In fact, Williams said, if vertical farmers want to see technological advances in their sector, they should support reform of cannabis laws.
“We would not be able to give you the technology you need at the cost you need it if it was not for the cannabis industry fueling our growth,” he said.
Williams said the company’s work to help large-scale operations such as Shenandoah Growers in Virginia – which has increased production by 25 percent and efficiency by 50 percent – would not have been possible without the explosive growth of the cannabis industry.
Williams said cannabis legalization led to the collection of an estimated $559 million in state tax revenue this year, and the cannabis market as a whole is projected to be a $50 billion/year business in a decade.

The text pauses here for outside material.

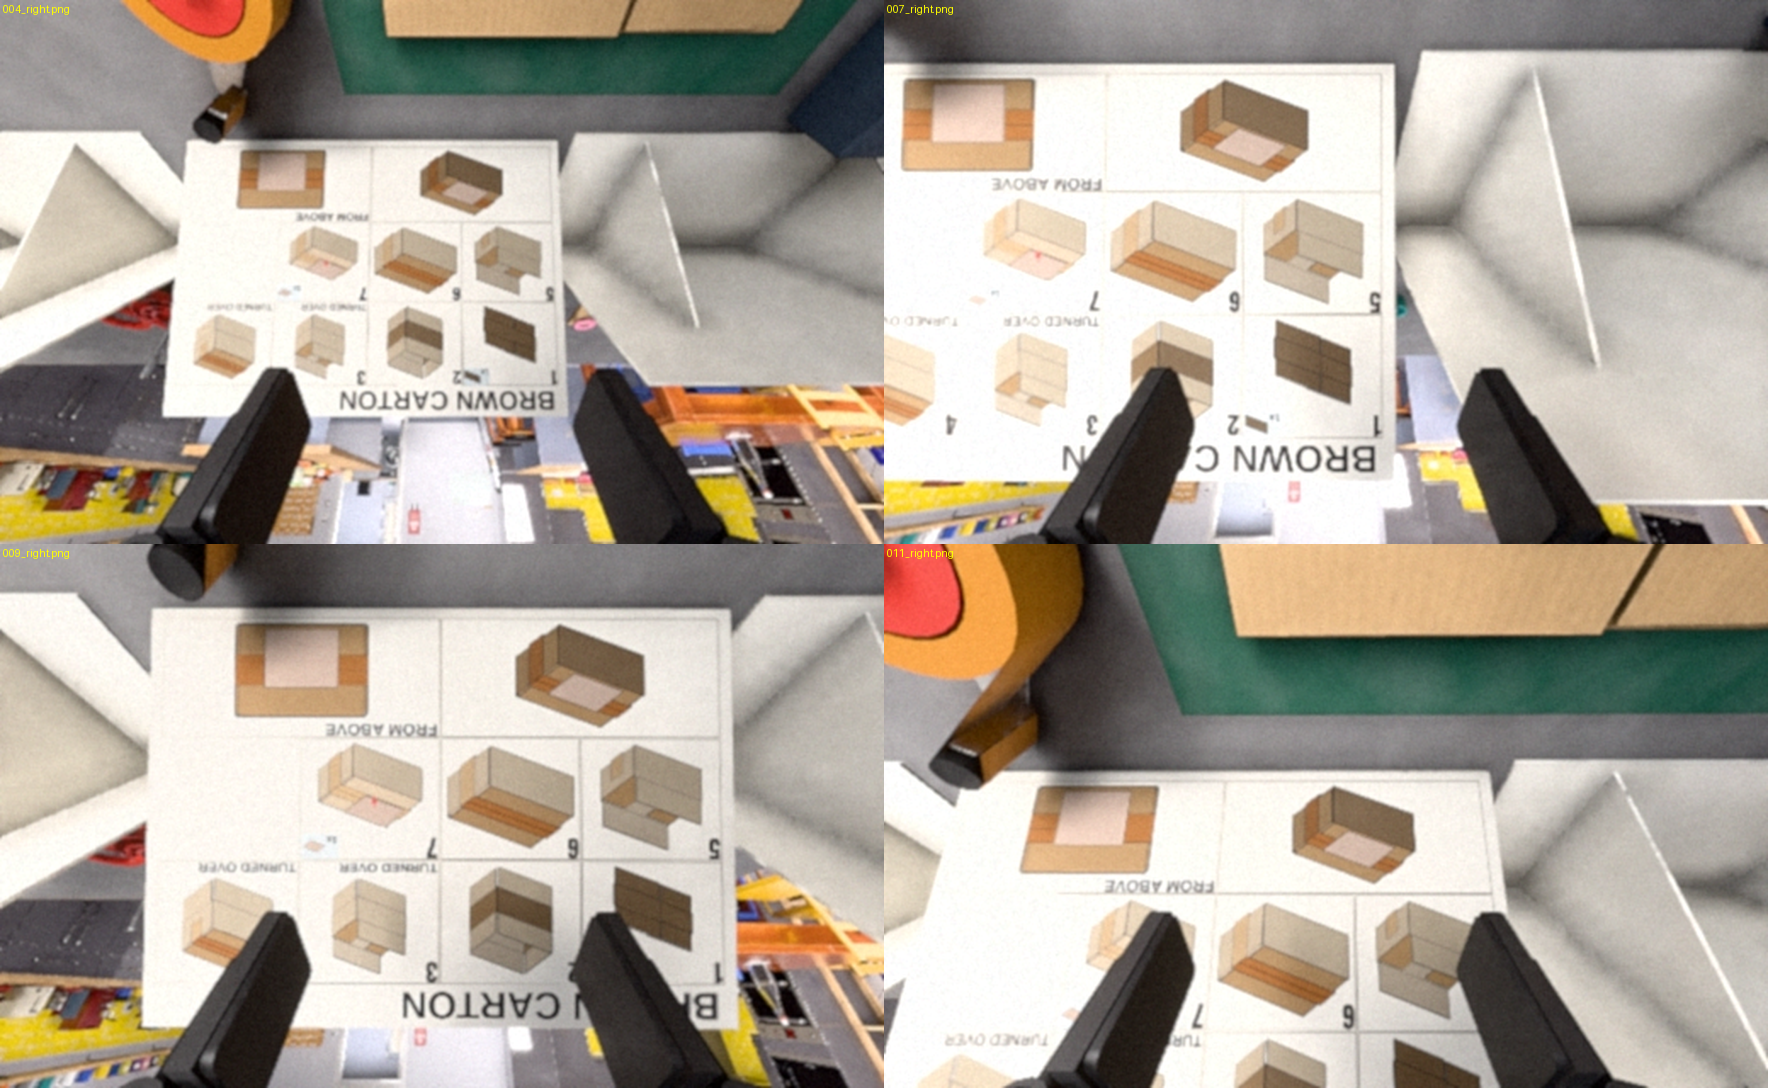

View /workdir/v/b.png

Williams urged attendees to tell their state legislators to push for cannabis legalization. Twenty-nine states have legalized recreational or medical use – or both – which leaves 21 states without any cannabis legalization laws, though some are in the process of adopting them.
“When cannabis legislation comes to your state or your country, think about how it’s going to fuel the innovation you need to be successful,” Williams said. “Barriers in the way of cannabis will be barriers in the way for you.”
Another message: Make your voice heard in Congress. That came from Bob Van Heuvelen, founder of lobbying and consulting group VH Strategies in Washington, which runs the Agricultural Innovation Alliance and is pushing for the next farm bill to include language providing assistance to urban agriculture.
Both Van Heuvelen and Ramaswamy told the vertical farming advocates they need to engage on the issue of whether indoor growers can label their foods organic. At the next meeting of the National Organic Standards Board (Oct. 31-Nov. 2), that issue is expected to come up again.
“Some of your colleagues have applied for hydroponically produced foods to be designated as organic,” Ramaswamy said. “But the traditional organics community does not want to allow that,” arguing that only foods grown in soil can be designated organic.